Vodafone stock slips as buyback rolls on; traders eye May results

February 12, 2026
Vodafone stock slips as buyback rolls on; traders eye May results

London, Feb 12, 2026, 08:29 GMT — Regular session

  • Vodafone shares down 1.4% in early London trade
  • Company disclosed another 13.0 million shares bought back under its new €500 million programme
  • Next focus is the May 12 full-year results and buyback pace into the May deadline

Vodafone shares fell 1.4% to 112.9 pence at 0829 GMT on Thursday, giving back some of the prior session’s lift as the telecoms group kept chipping away at its share buyback. (MarketScreener UK)

The move matters because Vodafone’s stock has run hard.

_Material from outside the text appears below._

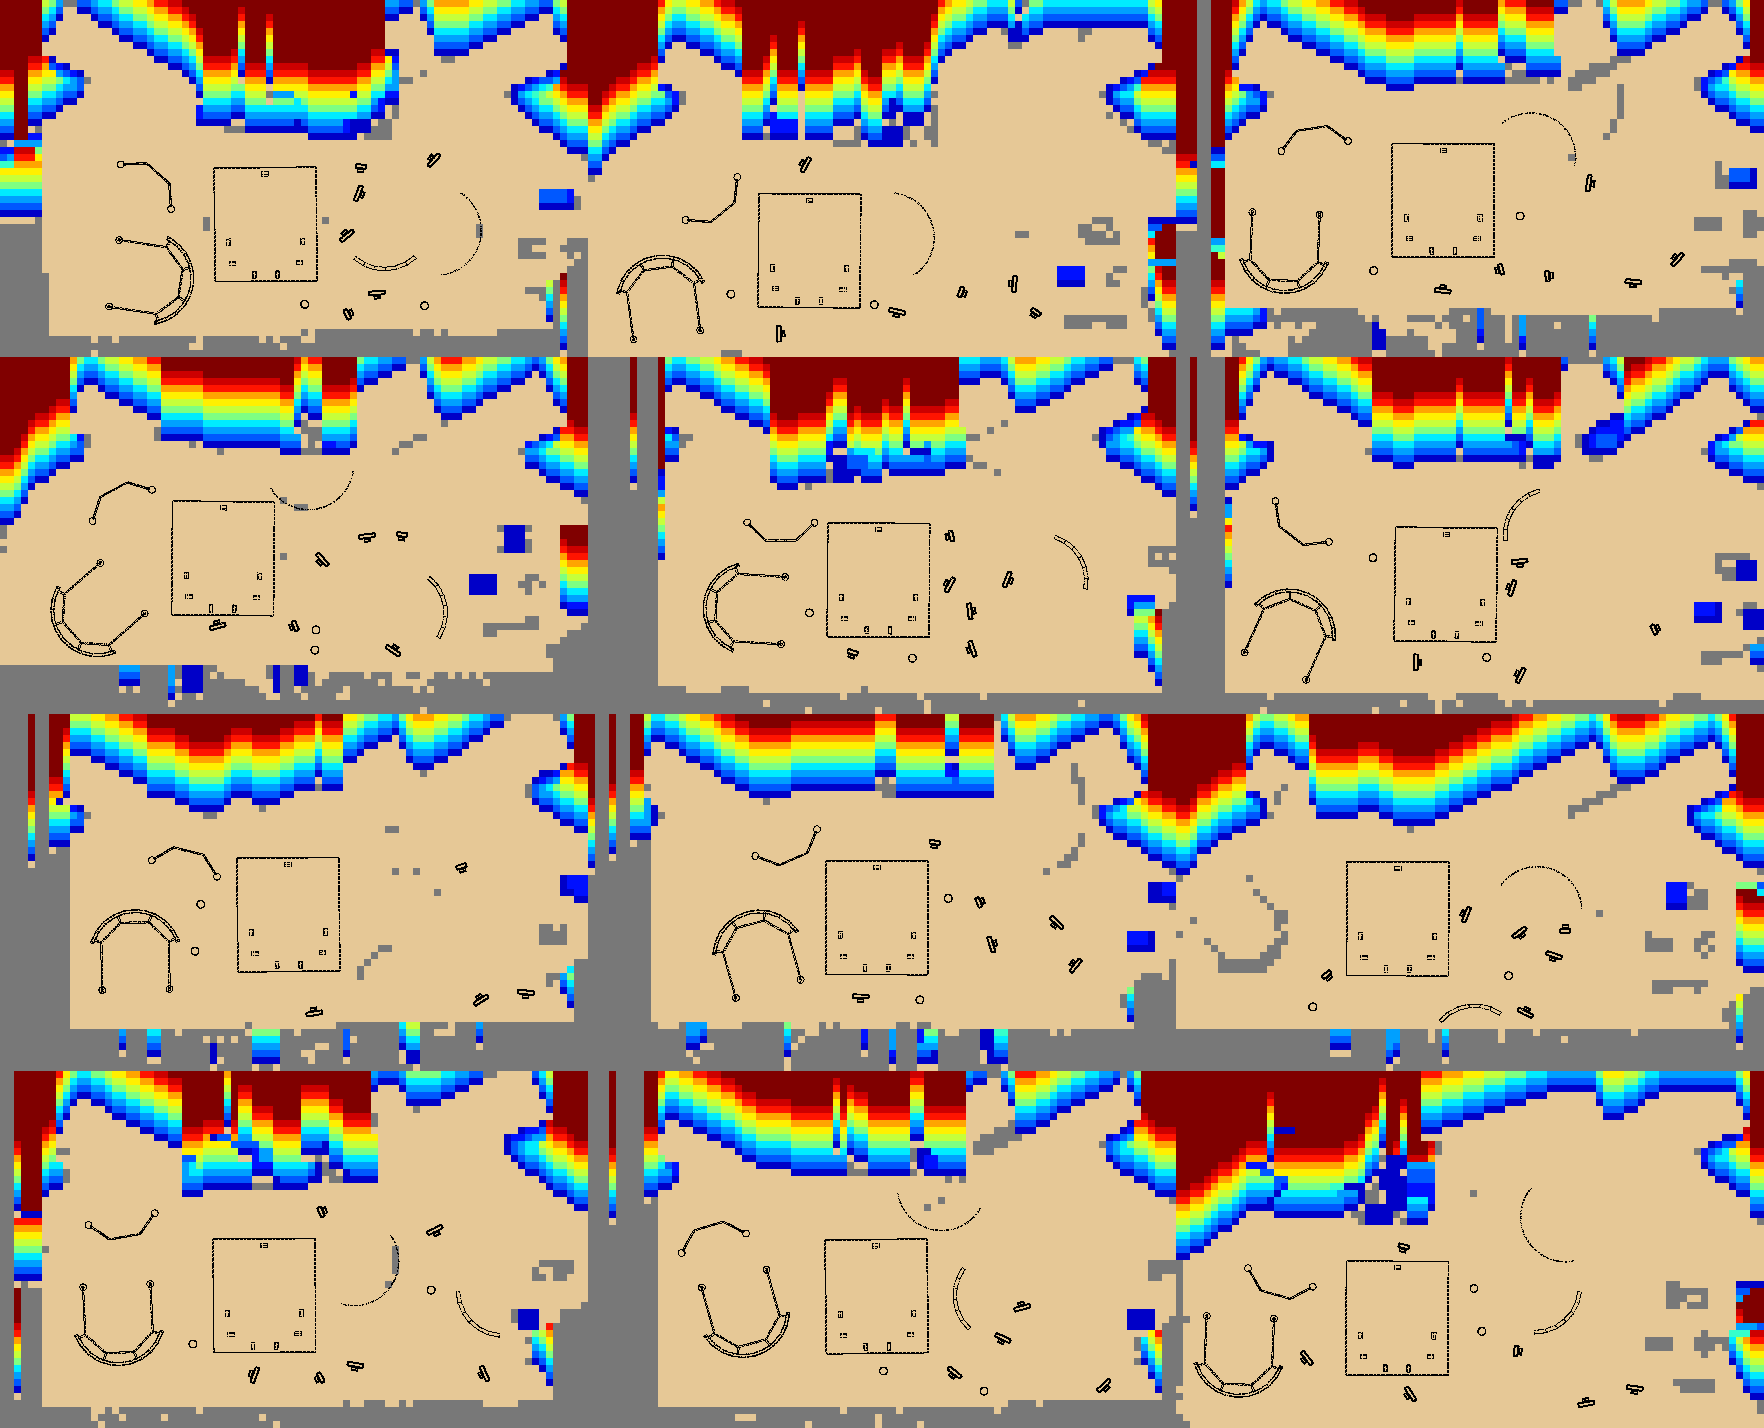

It is up about 64% over the past year and has been trading close to its 52-week high, which makes early stumbles stand out. (Investing)

For investors, the near-term story is less about one day’s tape and more about whether capital returns can sit alongside a steadier business in Germany and the UK. Buybacks shrink the share count, which can lift earnings per share, but they do not change how fiercely operators compete for customers.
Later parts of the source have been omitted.